The new guidelines on financial ratio analysis of the effect of
Any changes of the accounting rules and the economic environment is closely related to, the scientific accounting standards should be able to reflect the economic situation changes, financial ratio calculation and analysis must also be adapted to the objective changes in requirements.
( a )" total assets turnover rate"," liquid assets turnover rate" and" non current assets turnover rate" is no longer necessary analysis and calculation
The traditional financial ratios analysis usually requires the calculation of" total assets turnover rate" and" after the decomposition rate of turnover of current assets" and" non current assets turnover rate", the purpose of this two respects, one is to grasp the enterprise assets operation and management effectiveness; on the other hand is easy different accounting between the main overall comparison, because it seems better than each single turnover rate among the more meaningful or more able to describe the problem. If from the traditional point of view, this calculation, analysis and comparison should be said there is no problem. However, with the social economic situation continues to develop and change, the modern enterprise in comparison with the traditional enterprises have many substantive changes, so that the three turnover of the necessity of the existence of a great discount.
First, the traditional enterprise assets structure is comparatively simple. Liquid assets is mainly composed of" cash"," receivables" and" inventory" form, non-current assets are basically is" fixed assets". Compared with the modern enterprise, its assets form in both category and content are in much more complex than the traditional enterprises.
Second, the traditional enterprise income structure is comparatively simple, income is the basic content of business income. Modern enterprise's income than traditional enterprise" rich" many, including not only the business income, including fair value and investment profit.
Therefore, the traditional enterprise income is income is achieved all the assets of the business operation results, both existence is very clear corresponding relation. However the development of society the requirement of modern enterprises have more than the traditional enterprises, to enrich the content of assets, the constant change of economic situation, the assets of the operation with a clear purpose, use different assets to earn different income has become the consensus of modern enterprises.
The question now is, the three turnover rate is not based on business income ( income / total assets, business income and assets, business income, non-current assets ) were calculated and analyzed, in the modern enterprise situation, operating income and assets ( including total assets, liquid assets, non-current assets the causal link ) have been discounted, therefore, based on the revenue of the three turnover rate is now a theoretical meaning but no substantive role; moreover, due to the modern enterprise assets constitute differ in thousands of ways, if using the three turnover in various enterprises undertake overall analysis and comparison, the misleading action is self-evident. Therefore, the author thinks, with the economic and social development and the changing of some of the traditional financial ratios, the cancelled is now represent the general trend, then, cancel" total assets turnover rate"," liquid assets turnover rate" and" non current assets turnover" calculation and analysis, the time is now.

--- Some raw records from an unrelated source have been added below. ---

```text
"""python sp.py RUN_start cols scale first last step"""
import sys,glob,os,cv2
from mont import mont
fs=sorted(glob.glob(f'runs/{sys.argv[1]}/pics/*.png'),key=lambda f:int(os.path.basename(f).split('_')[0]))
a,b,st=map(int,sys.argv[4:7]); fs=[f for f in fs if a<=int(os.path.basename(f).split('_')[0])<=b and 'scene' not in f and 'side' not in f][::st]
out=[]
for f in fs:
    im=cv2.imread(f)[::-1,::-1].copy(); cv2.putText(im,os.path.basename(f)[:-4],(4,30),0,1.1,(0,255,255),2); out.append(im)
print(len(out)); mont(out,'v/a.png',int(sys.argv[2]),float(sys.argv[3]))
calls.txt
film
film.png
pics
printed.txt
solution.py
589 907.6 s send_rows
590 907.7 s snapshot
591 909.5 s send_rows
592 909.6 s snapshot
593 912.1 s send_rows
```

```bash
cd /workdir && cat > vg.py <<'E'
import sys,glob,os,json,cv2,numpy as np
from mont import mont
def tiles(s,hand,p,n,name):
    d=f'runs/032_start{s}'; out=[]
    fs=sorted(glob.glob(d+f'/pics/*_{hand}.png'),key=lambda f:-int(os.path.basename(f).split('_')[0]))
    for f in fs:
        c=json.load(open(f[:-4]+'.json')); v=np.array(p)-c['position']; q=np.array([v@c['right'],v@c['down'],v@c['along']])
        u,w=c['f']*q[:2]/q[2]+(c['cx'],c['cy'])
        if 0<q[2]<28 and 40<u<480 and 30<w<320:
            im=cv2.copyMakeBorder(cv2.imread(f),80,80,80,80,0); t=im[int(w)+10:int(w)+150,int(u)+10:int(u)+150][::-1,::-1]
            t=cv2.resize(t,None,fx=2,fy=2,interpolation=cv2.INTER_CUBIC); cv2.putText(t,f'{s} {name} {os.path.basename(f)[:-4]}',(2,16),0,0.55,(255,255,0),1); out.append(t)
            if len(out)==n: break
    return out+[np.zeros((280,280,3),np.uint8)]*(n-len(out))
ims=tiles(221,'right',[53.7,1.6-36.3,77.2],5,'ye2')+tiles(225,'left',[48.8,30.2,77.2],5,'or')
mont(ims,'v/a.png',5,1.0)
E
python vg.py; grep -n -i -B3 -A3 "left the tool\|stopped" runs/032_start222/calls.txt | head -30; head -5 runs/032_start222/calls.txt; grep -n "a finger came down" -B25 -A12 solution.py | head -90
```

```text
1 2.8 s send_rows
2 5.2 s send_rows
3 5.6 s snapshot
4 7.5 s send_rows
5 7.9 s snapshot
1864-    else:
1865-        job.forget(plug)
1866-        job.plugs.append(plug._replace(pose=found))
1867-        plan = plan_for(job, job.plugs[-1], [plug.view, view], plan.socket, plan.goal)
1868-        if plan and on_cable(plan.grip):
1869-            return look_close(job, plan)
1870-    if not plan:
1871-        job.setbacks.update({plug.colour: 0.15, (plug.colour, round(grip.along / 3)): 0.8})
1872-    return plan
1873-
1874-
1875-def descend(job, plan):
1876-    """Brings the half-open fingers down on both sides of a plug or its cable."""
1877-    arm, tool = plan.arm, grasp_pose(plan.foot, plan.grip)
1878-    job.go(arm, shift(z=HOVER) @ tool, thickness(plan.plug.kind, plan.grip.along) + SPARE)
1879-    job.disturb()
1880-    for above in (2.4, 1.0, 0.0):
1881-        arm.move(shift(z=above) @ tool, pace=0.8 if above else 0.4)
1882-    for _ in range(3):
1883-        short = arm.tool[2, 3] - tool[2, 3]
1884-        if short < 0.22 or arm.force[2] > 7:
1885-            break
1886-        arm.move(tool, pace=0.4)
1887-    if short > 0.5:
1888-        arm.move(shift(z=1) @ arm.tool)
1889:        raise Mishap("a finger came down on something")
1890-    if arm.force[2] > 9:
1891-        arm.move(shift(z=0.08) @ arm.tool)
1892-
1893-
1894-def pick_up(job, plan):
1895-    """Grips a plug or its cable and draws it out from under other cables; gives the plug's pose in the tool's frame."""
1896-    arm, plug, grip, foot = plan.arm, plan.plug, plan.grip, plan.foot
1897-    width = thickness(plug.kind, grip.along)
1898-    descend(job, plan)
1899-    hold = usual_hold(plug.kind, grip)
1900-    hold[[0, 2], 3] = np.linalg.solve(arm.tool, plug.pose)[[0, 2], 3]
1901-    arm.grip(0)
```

( two) should be added to" share all recognized income" calculation and analysis
" Enterprise Accounting Standards No. thirtieth -- financial statements" the second regulation, financial statements shall at least include: balance sheet, income statement, cash flow statement, the rights and interests of the owners ( shareholders) change statements and notes to the financial statements. In the new accounting standards for business enterprises, the original to the balance sheet of schedule in the form of equity changes form, into the need to balance sheet, profit statement and cash flow statement of disclosure of the fourth financial statements.
This new change is not only in form, from the rights and interests of the owners ( shareholders) of the statement of changes in general framework, embodies the comprehensive income ( also known as the concept of comprehensive income, similarly hereinafter ). From" enterprise accounting standards -- basic principles" and" Enterprise Accounting Standards No. thirtieth -- financial statements", comprehensive income is income, expenses, profits, loss of elements constituted by, but as a report, it can be divided into two parts:
Comprehensive income = ( net income net income, which has been confirmed and revenue, expenses, gains, losses, in the profit table report ) + other comprehensive income ( has confirmed the unrealized gains, losses, in the statement of changes in Equity Report )
Combining with other comprehensive income, not only benefit and loss, net income also gain and loss. The two part of the gains and losses of difference is whether implementation. Net income composition are realized; other comprehensive income composition is only confirmed.
In view of this, as part of a comprehensive income net income has obviously can not reflect the current business of financial performance, and investors are concerned about" EPS" refers to the net income is calculated on the basis of, so will the" EPS" information as a measure of ability of profit of a company 's standard biased. Ken Baer ( 1999) with 73 companies as the sample under study, revealed the presence of large negative comprehensive benefits company; Wu Jinlong ( 2006) with 100 home listed on the New York stock exchange in 2002 and subsequent accounting periods at the end of the year end of the listed companies as the sample of comprehensive income, found 2000, 2002 the United States securities market price the decline will make many company suffered huge unrealised losses, these are available for sale securities unrealized losses are components of other comprehensive income.
A more comprehensive, objective measurement of the gain ability of the enterprise, should be based on comprehensive income idea, add a" share all recognized income index", i.e.:
Share all recognized income = all solutions that benefit / year end total number of ordinary shares
This indicator for investors will undoubtedly have a higher predictive value.